In our Petition for Investigation, also resubmitted with these comments, we identified five key franchisor practices as the most problematic:
1)incomplete or misleading financial performance representations made to prospective franchisees by franchisors;
2)significant capital investments required by franchisees during the course of the franchise agreement or as a condition of renewal;
3)retaliation against franchisees that join franchisee associations;
4)unfair termination or nonrenewal of franchise agreements and
5)arbitrary denial of franchisees’ requests to transfer the business.
We are submitting two new pieces in our comments: 1) an update of the contractual research we submitted with our original petition, which shows that although there are some minor variations, these typical franchise agreements and the fundamental problems they reflect have not changed or improved in any relevant way since 2015, and 2) an update of franchise issues that illustrate how problems related to the franchise model, as currently structured and regulated, have persisted or worsened in franchised industries since 2015, as follows:
a.the complaints in two recent class action race discrimination suits brought by current and former Black McDonald’s franchisees that illustrate the consequences of oppressively unequal bargaining power and an arbitrary franchise sale and transfer system;
b.the recent history of conflict over capital investments and similar cost issues between McDonald’s and its franchisees that further demonstrates the ultimate control wielded by the franchisor in the franchise system;
c.an analysis of how several companies have attempted to use the franchise system to centralize control and shift risk to franchisees in such extreme ways that franchisees have asserted in litigation they are direct employees of franchisors and, in some instances, even failed to earn minimum wage while working in their franchises; and
d.a review of the ongoing widespread use of no-poach agreements in franchised industries, which hinder competition, harm workers, and distort the labor markets in these industries.
For the reasons stated in our submission, we urge the Commission to utilize the full range of its power to address the imbalance of power and resulting abuses in the franchise relationship.

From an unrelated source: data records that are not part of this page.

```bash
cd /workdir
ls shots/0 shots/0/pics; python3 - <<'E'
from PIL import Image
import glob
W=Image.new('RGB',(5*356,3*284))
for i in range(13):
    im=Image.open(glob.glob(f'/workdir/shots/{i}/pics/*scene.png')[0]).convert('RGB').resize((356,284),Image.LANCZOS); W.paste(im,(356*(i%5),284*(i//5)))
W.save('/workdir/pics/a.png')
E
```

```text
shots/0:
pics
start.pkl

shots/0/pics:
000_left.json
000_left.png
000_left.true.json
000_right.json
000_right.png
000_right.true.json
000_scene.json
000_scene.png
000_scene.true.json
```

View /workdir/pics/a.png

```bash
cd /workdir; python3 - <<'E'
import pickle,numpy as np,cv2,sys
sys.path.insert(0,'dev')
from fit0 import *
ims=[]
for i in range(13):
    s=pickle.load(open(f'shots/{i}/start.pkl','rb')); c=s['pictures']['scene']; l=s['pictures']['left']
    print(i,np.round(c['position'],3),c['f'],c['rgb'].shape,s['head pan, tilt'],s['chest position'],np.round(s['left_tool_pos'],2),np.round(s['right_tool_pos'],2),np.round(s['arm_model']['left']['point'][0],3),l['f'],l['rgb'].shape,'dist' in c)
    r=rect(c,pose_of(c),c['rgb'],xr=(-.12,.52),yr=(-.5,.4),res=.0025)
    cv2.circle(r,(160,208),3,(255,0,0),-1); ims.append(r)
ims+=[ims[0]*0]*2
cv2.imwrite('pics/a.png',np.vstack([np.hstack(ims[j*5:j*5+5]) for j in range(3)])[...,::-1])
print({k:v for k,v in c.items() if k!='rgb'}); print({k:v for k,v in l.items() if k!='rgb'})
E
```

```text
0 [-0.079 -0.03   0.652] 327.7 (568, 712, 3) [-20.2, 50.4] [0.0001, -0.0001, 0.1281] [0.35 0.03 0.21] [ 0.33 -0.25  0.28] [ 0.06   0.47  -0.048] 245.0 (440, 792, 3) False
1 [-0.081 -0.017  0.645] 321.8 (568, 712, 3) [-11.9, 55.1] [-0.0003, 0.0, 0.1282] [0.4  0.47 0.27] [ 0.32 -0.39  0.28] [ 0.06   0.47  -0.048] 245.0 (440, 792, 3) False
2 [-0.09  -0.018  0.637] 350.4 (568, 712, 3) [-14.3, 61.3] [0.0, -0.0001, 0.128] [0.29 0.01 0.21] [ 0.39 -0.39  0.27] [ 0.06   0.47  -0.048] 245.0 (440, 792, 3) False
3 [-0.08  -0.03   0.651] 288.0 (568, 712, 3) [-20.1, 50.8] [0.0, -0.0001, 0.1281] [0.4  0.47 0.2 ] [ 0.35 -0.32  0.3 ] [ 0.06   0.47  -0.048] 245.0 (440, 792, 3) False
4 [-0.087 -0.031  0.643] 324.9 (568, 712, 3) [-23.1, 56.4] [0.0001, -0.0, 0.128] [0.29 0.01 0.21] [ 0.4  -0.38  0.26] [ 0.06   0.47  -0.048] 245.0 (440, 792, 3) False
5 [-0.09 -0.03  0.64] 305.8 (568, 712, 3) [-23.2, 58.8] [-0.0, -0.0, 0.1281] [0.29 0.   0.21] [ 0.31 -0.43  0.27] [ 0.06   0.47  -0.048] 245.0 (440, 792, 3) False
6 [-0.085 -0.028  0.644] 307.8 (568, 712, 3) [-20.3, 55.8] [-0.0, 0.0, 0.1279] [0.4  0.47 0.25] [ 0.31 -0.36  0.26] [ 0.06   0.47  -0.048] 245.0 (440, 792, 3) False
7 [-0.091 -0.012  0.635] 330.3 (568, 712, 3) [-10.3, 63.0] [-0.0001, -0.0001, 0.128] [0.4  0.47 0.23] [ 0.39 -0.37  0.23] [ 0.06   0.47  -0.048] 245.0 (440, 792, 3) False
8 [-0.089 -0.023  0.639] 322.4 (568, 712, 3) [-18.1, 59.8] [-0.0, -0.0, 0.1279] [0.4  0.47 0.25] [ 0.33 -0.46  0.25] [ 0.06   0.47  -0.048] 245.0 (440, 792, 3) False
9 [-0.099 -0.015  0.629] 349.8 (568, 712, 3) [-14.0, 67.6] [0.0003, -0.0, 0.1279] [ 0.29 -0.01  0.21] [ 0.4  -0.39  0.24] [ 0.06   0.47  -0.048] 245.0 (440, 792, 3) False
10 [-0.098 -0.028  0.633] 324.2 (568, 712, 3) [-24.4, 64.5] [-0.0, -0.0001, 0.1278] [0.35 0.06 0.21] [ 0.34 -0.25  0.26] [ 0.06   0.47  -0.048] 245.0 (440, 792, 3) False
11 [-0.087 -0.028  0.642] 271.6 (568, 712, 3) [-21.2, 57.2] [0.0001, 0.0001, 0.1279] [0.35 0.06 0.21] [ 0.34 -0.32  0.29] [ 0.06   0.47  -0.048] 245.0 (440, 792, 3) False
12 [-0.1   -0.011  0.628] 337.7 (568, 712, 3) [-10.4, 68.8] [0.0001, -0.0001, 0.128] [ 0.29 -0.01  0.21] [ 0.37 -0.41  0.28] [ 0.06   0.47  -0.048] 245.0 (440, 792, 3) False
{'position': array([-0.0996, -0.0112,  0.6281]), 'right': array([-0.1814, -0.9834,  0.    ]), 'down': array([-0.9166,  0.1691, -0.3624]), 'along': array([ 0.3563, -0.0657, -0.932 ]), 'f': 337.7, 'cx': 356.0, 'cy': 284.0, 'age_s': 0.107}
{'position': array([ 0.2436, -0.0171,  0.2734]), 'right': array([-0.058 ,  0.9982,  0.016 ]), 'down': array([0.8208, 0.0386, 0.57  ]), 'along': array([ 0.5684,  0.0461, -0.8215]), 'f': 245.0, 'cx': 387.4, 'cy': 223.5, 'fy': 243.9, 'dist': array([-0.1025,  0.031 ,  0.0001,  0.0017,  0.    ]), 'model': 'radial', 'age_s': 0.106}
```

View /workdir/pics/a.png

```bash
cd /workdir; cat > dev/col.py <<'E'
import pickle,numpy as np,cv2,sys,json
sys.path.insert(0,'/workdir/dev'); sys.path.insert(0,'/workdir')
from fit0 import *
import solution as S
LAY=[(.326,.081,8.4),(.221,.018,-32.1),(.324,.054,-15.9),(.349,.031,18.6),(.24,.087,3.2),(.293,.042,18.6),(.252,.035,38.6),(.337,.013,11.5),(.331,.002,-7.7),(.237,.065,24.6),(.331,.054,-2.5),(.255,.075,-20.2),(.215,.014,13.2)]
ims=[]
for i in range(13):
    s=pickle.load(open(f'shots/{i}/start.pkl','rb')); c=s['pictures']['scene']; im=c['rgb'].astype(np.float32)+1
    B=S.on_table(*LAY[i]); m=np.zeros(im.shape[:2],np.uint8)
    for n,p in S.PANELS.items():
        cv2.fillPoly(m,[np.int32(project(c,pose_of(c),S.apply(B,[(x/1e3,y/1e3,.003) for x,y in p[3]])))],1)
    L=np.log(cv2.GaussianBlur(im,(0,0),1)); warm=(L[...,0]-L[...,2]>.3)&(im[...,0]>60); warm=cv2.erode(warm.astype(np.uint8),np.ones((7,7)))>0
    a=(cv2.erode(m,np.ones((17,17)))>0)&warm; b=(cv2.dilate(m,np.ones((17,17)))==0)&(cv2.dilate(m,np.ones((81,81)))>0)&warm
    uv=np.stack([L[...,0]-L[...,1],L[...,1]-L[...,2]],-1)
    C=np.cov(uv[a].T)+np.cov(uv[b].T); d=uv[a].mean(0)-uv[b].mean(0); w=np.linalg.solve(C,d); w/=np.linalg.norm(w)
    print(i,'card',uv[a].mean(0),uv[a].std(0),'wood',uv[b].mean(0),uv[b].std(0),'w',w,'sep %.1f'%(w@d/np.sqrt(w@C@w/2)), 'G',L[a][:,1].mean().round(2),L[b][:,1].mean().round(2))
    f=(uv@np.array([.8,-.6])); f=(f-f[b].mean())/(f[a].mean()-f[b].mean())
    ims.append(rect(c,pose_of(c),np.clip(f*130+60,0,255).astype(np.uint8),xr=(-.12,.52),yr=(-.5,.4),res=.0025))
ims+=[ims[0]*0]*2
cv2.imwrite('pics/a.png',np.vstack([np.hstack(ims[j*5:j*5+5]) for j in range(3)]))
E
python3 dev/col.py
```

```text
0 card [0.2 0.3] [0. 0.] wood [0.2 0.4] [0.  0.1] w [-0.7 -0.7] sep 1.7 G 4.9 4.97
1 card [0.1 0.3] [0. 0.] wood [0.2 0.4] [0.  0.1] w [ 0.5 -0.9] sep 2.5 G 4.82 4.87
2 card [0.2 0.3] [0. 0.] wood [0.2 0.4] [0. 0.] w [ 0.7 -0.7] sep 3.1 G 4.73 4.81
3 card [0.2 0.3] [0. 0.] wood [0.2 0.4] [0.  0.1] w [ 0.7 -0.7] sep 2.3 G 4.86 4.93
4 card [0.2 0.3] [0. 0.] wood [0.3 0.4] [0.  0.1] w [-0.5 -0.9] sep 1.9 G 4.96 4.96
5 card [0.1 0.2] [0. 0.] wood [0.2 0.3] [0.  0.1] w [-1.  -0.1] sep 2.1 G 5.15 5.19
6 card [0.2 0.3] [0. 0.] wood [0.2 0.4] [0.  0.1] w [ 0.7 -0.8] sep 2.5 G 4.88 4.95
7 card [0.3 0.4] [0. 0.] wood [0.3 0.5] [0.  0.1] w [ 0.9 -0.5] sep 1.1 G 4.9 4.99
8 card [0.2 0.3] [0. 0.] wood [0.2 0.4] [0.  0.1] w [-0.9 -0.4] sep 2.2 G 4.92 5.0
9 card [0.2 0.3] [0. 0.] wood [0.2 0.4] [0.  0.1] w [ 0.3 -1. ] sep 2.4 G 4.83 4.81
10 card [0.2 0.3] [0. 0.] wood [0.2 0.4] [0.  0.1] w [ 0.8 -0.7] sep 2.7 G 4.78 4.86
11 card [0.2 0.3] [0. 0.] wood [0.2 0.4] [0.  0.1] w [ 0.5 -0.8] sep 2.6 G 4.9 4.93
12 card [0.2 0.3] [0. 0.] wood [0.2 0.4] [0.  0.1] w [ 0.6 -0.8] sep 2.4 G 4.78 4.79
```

The Commission must at least address the worst abuses: overwhelming and arbitrary franchisor control over aspects of the relationship including terminations, sales, transfers and renewals as well as unfair capital investments required in the course of a franchise agreement; the use and enforcement of no-poach agreements to restrain labor competition among franchisees; and misleading financial disclosures and the inability of franchisees to assert reliance on those disclosures in disputes with franchisors.
Like many Americans, we and the workers we represent are concerned with the increasing concentrations of corporate power in our economy. We view the unrestrained abuses of power by franchisors as a significant aspect of this unfortunate and destructive growth, and we believe it is past time for the Commission to take decisive action to bring about a better and more rational balance between the various participants in our economy. Accordingly, we urge the Commission to use the broadest tools at its disposal to undertake a thorough review of these problems, revise the Franchise Rule to regulate the relationship between franchisors and franchisees substantively for abusive practices, and engage in substantial enforcement action to reveal, penalize – and hopefully deter – current abuses by franchisors.